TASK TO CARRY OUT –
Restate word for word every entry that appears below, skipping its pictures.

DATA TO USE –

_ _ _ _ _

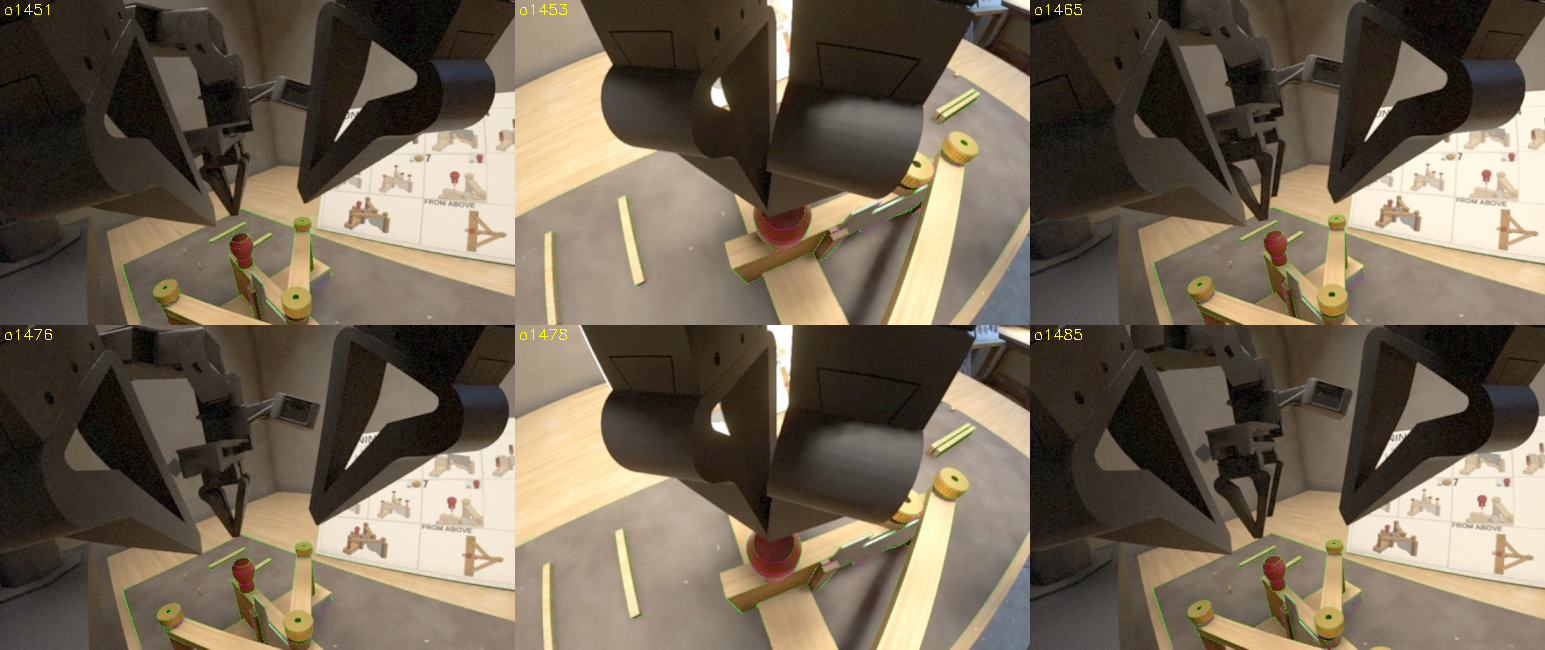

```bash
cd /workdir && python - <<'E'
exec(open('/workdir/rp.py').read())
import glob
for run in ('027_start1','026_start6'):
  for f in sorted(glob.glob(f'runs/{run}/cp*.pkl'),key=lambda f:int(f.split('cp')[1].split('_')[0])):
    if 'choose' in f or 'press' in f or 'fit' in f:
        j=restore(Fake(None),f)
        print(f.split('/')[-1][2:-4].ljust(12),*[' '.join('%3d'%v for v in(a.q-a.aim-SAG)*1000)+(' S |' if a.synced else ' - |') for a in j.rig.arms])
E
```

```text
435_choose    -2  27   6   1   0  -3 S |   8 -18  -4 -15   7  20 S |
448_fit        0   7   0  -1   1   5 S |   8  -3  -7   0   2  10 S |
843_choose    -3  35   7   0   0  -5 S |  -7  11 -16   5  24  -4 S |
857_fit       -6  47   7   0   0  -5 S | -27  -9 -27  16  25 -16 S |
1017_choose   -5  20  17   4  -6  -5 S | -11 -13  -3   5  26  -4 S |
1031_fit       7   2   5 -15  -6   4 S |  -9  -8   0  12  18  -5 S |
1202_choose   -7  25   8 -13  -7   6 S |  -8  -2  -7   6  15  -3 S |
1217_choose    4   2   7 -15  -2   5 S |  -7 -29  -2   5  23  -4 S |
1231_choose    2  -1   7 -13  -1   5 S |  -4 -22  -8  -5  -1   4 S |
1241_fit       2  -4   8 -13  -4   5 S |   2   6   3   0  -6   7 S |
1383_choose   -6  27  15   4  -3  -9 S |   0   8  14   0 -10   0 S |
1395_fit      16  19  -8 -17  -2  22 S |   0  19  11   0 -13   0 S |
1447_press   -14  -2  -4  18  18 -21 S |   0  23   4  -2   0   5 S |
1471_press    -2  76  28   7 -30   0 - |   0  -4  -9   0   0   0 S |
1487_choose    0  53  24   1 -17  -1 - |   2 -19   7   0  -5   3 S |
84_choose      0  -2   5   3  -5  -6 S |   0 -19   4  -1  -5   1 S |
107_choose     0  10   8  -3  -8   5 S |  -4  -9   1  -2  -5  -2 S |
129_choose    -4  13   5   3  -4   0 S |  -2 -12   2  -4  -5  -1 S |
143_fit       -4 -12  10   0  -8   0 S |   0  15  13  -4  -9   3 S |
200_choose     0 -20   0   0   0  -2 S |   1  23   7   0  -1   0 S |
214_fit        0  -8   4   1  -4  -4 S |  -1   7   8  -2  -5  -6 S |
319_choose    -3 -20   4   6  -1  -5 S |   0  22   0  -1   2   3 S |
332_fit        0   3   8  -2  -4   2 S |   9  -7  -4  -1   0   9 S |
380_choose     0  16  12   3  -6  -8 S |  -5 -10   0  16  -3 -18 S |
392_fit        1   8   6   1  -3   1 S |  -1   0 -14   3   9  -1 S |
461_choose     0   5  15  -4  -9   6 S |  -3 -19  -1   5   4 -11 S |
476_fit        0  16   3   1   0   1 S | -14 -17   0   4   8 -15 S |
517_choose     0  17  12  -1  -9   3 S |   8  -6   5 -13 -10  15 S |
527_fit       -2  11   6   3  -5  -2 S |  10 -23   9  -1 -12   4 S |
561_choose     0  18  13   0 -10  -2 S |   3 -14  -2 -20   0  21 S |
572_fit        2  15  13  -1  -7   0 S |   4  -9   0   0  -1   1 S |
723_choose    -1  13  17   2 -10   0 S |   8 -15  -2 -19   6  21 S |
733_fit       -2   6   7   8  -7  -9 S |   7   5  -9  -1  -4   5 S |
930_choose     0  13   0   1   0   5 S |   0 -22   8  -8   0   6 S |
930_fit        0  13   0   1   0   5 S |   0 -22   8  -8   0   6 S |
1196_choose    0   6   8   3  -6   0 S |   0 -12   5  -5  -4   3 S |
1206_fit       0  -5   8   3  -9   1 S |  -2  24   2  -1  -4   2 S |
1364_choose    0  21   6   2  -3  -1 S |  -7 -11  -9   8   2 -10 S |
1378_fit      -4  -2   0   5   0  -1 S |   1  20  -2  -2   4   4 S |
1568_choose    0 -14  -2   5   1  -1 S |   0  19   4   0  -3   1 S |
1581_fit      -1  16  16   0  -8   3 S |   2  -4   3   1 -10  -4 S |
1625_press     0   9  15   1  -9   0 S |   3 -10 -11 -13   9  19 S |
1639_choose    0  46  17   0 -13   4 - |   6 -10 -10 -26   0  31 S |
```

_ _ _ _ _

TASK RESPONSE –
```bash
cd /workdir && python - <<'E'
exec(open('/workdir/rp.py').read())
import glob
for run in ('027_start1','026_start6'):
  for f in sorted(glob.glob(f'runs/{run}/cp*.pkl'),key=lambda f:int(f.split('cp')[1].split('_')[0])):
    if 'choose' in f or 'press' in f or 'fit' in f:
        j=restore(Fake(None),f)
        print(f.split('/')[-1][2:-4].ljust(12),*[' '.join('%3d'%v for v in(a.q-a.aim-SAG)*1000)+(' S |' if a.synced else ' - |') for a in j.rig.arms])
E
```

```text
435_choose    -2  27   6   1   0  -3 S |   8 -18  -4 -15   7  20 S |
448_fit        0   7   0  -1   1   5 S |   8  -3  -7   0   2  10 S |
843_choose    -3  35   7   0   0  -5 S |  -7  11 -16   5  24  -4 S |
857_fit       -6  47   7   0   0  -5 S | -27  -9 -27  16  25 -16 S |
1017_choose   -5  20  17   4  -6  -5 S | -11 -13  -3   5  26  -4 S |
1031_fit       7   2   5 -15  -6   4 S |  -9  -8   0  12  18  -5 S |
1202_choose   -7  25   8 -13  -7   6 S |  -8  -2  -7   6  15  -3 S |
1217_choose    4   2   7 -15  -2   5 S |  -7 -29  -2   5  23  -4 S |
1231_choose    2  -1   7 -13  -1   5 S |  -4 -22  -8  -5  -1   4 S |
1241_fit       2  -4   8 -13  -4   5 S |   2   6   3   0  -6   7 S |
1383_choose   -6  27  15   4  -3  -9 S |   0   8  14   0 -10   0 S |
1395_fit      16  19  -8 -17  -2  22 S |   0  19  11   0 -13   0 S |
1447_press   -14  -2  -4  18  18 -21 S |   0  23   4  -2   0   5 S |
1471_press    -2  76  28   7 -30   0 - |   0  -4  -9   0   0   0 S |
1487_choose    0  53  24   1 -17  -1 - |   2 -19   7   0  -5   3 S |
84_choose      0  -2   5   3  -5  -6 S |   0 -19   4  -1  -5   1 S |
107_choose     0  10   8  -3  -8   5 S |  -4  -9   1  -2  -5  -2 S |
129_choose    -4  13   5   3  -4   0 S |  -2 -12   2  -4  -5  -1 S |
143_fit       -4 -12  10   0  -8   0 S |   0  15  13  -4  -9   3 S |
200_choose     0 -20   0   0   0  -2 S |   1  23   7   0  -1   0 S |
214_fit        0  -8   4   1  -4  -4 S |  -1   7   8  -2  -5  -6 S |
319_choose    -3 -20   4   6  -1  -5 S |   0  22   0  -1   2   3 S |
332_fit        0   3   8  -2  -4   2 S |   9  -7  -4  -1   0   9 S |
380_choose     0  16  12   3  -6  -8 S |  -5 -10   0  16  -3 -18 S |
392_fit        1   8   6   1  -3   1 S |  -1   0 -14   3   9  -1 S |
461_choose     0   5  15  -4  -9   6 S |  -3 -19  -1   5   4 -11 S |
476_fit        0  16   3   1   0   1 S | -14 -17   0   4   8 -15 S |
517_choose     0  17  12  -1  -9   3 S |   8  -6   5 -13 -10  15 S |
527_fit       -2  11   6   3  -5  -2 S |  10 -23   9  -1 -12   4 S |
561_choose     0  18  13   0 -10  -2 S |   3 -14  -2 -20   0  21 S |
572_fit        2  15  13  -1  -7   0 S |   4  -9   0   0  -1   1 S |
723_choose    -1  13  17   2 -10   0 S |   8 -15  -2 -19   6  21 S |
733_fit       -2   6   7   8  -7  -9 S |   7   5  -9  -1  -4   5 S |
930_choose     0  13   0   1   0   5 S |   0 -22   8  -8   0   6 S |
930_fit        0  13   0   1   0   5 S |   0 -22   8  -8   0   6 S |
1196_choose    0   6   8   3  -6   0 S |   0 -12   5  -5  -4   3 S |
1206_fit       0  -5   8   3  -9   1 S |  -2  24   2  -1  -4   2 S |
1364_choose    0  21   6   2  -3  -1 S |  -7 -11  -9   8   2 -10 S |
1378_fit      -4  -2   0   5   0  -1 S |   1  20  -2  -2   4   4 S |
1568_choose    0 -14  -2   5   1  -1 S |   0  19   4   0  -3   1 S |
1581_fit      -1  16  16   0  -8   3 S |   2  -4   3   1 -10  -4 S |
1625_press     0   9  15   1  -9   0 S |   3 -10 -11 -13   9  19 S |
1639_choose    0  46  17   0 -13   4 - |   6 -10 -10 -26   0  31 S |
```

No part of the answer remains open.